Personal information
- Nationality: Filipino
- Born: September 23, 2005 (age 20) Tandubas, Tawi-Tawi, Philippines
- College / University: UST

Volleyball information
- Position: Opposite hitter

National team
| 2025–present | Philippines |

= Al-Bukharie Sali =

Filipino volleyball player (born 2005)

Al-Bukharie Sali (born September 23, 2005) is a Filipino volleyball player who plays for the UST Golden Spikers.

==Early life==
Al-Bukharie Sali was born on September 23, 2005, in Tandubas, Tawi-Tawi.
==Career==
===Early career===
Sali was encouraged by his father to take up volleyball. In 2022, Ralph Ocampo scouted Sali. He was playing as a middle blocker for Tawi-Tawi's province day. Ocampo recruited him for the VNS Griffins of the Spikers' Turf. He later played for Mapúa High School in the National Collegiate Athletic Association.
===Collegiate===
After graduating from high school, Sali entered the University of Santo Tomas and played for the UST Golden Spikers as a wing spiker in the V-League and the University Athletic Association of the Philippines (UAAP).

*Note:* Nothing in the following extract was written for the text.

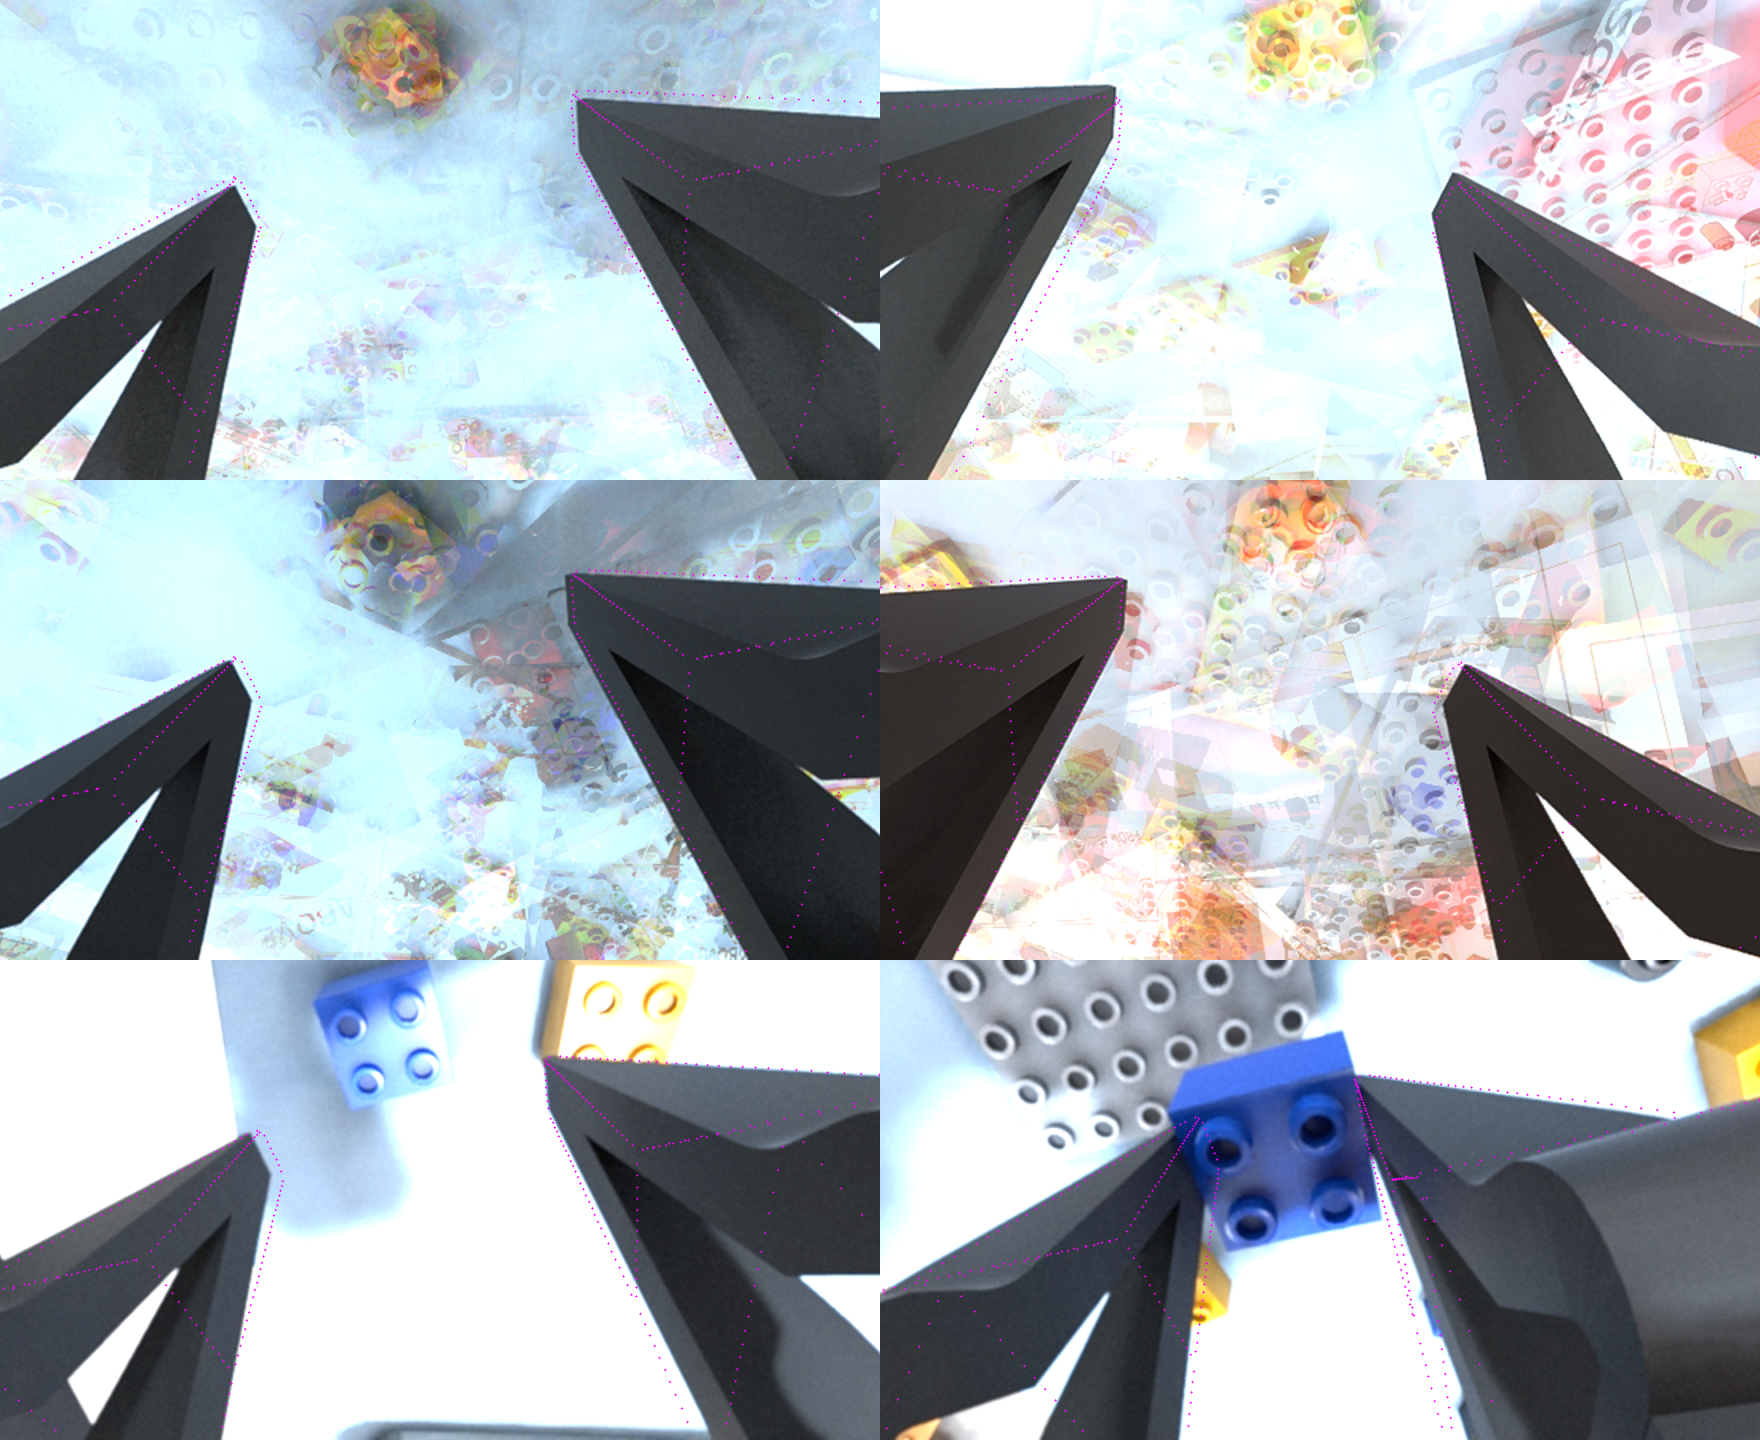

The also took part as UST–Gameville Golden Spikers at the 2025 Spikers' Turf Invitational Conference
===National team===
In November 2025, Sali was called up to the training pool of the Philippines national team for the 2025 SEA Games in Thailand. He later made his national debut in the regional games' volleyball tournament the following month.